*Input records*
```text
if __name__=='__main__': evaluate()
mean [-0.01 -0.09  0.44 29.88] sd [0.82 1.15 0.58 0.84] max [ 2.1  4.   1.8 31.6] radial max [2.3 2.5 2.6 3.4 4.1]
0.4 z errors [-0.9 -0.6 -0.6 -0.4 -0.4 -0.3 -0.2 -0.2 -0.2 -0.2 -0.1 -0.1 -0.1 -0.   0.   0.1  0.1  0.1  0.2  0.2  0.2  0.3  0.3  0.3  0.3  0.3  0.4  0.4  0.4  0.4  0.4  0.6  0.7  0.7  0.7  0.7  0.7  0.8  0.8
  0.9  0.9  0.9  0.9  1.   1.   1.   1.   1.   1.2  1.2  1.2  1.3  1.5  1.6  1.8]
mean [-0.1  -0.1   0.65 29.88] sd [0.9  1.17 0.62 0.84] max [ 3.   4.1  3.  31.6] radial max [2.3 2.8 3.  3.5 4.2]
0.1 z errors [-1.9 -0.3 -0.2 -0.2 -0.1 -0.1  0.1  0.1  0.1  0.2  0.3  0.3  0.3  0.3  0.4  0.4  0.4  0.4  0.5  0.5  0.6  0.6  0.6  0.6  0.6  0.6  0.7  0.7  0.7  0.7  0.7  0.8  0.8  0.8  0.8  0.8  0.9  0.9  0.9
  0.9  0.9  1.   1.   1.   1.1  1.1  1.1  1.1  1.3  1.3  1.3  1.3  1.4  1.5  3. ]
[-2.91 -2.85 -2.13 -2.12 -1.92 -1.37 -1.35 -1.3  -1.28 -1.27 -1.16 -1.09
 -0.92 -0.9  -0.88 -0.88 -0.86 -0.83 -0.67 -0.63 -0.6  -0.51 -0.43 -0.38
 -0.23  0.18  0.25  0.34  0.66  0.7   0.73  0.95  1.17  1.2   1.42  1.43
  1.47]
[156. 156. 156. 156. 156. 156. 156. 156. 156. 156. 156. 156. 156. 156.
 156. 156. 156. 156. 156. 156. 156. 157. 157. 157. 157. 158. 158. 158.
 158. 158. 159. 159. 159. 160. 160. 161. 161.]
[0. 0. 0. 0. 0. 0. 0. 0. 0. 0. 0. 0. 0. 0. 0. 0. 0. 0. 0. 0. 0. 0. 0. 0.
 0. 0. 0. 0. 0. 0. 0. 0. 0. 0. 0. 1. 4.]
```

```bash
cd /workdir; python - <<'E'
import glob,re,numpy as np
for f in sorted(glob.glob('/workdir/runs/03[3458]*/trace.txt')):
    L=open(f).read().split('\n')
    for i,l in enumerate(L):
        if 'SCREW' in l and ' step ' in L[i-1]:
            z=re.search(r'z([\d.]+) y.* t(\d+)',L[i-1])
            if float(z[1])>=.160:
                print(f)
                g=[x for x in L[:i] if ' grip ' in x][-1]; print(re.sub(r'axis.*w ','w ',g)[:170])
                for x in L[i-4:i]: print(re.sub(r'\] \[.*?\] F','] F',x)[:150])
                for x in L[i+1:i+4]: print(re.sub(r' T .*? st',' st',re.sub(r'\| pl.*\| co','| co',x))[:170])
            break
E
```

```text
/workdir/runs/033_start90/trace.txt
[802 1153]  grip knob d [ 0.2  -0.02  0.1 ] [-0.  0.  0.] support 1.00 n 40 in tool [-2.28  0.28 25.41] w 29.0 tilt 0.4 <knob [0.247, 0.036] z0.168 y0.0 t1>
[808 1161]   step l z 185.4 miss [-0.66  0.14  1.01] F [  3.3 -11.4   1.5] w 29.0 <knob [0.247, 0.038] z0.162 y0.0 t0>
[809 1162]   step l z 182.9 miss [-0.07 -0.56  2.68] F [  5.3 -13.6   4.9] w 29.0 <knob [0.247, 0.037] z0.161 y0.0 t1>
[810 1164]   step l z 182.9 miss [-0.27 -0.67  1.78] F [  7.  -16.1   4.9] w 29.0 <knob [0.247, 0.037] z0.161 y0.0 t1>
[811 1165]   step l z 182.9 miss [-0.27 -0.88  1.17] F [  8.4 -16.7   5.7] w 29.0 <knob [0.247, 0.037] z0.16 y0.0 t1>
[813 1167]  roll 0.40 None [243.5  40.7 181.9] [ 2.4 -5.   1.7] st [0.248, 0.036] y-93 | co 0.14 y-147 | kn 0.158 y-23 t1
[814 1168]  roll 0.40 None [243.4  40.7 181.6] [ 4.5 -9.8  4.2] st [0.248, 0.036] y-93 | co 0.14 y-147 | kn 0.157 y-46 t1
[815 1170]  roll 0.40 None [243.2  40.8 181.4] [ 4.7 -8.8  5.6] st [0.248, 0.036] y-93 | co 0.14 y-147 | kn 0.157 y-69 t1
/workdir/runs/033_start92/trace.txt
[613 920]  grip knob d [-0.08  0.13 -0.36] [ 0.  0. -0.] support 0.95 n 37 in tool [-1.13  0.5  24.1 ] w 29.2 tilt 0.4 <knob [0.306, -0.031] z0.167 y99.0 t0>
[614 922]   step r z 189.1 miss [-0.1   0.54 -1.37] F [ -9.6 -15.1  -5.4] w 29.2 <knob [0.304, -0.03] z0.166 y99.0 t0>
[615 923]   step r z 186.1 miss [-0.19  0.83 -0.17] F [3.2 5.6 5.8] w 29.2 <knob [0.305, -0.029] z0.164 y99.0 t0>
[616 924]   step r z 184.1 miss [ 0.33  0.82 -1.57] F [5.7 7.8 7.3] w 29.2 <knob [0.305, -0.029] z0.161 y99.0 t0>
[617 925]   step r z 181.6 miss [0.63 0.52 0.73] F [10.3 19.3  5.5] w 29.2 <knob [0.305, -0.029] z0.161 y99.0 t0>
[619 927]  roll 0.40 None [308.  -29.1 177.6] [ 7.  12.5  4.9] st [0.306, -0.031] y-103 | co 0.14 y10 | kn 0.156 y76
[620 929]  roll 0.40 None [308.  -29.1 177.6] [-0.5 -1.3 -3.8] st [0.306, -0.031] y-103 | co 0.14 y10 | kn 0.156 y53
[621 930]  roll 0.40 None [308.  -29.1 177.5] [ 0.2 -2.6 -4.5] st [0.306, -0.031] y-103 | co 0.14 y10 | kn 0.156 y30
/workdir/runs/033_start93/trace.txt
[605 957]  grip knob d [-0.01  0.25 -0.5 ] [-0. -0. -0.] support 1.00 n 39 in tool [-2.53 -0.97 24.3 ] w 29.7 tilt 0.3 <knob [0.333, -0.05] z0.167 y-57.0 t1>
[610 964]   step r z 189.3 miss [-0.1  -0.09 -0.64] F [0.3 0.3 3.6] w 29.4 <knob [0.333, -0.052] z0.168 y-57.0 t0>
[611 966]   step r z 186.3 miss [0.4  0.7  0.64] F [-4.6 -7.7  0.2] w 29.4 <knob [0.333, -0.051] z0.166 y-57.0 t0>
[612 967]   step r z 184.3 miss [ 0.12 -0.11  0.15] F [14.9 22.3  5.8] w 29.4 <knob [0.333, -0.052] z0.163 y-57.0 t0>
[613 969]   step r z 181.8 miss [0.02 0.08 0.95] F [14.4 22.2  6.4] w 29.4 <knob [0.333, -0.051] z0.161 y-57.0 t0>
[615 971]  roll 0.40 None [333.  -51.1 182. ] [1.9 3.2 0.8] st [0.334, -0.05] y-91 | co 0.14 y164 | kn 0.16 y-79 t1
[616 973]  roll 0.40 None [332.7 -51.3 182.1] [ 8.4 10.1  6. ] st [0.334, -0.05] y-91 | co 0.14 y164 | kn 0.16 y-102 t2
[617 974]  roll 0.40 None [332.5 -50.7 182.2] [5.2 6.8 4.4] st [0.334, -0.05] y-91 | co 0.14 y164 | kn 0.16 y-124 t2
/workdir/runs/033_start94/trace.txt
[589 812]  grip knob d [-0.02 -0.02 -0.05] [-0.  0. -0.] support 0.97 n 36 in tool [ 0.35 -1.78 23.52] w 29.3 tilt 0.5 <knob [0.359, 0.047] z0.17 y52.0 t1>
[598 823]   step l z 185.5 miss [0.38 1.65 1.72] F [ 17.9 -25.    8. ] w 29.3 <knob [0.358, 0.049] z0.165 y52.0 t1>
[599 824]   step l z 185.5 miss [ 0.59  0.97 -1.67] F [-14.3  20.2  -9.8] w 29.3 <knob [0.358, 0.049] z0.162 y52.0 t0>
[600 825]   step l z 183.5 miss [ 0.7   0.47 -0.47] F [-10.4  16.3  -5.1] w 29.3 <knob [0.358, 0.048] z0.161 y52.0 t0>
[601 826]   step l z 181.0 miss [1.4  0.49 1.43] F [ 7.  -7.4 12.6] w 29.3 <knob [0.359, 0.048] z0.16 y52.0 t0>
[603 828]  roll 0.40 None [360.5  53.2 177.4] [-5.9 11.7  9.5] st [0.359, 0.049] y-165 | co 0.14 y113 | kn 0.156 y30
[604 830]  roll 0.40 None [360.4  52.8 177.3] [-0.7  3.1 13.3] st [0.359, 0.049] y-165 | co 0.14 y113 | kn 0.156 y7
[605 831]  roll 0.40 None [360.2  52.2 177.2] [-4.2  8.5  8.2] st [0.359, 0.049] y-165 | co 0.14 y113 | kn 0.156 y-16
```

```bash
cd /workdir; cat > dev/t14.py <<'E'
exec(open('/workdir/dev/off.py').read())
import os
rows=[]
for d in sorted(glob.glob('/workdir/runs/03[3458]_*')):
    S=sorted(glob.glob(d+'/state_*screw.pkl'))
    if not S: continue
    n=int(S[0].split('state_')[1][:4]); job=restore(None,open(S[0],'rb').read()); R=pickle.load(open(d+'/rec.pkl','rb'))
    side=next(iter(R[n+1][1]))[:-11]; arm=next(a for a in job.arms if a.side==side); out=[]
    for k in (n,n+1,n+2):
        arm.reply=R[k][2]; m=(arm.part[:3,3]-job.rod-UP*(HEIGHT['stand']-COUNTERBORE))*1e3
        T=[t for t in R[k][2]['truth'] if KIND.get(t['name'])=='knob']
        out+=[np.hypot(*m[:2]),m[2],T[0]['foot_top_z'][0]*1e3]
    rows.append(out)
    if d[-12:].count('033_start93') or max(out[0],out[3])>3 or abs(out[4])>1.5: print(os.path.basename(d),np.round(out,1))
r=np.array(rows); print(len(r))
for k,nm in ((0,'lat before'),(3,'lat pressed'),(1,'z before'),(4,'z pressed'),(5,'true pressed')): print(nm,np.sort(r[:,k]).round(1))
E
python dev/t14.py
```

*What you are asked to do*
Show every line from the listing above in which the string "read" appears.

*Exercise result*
    L=open(f).read().split('\n')
exec(open('/workdir/dev/off.py').read())
    n=int(S[0].split('state_')[1][:4]); job=restore(None,open(S[0],'rb').read()); R=pickle.load(open(d+'/rec.pkl','rb'))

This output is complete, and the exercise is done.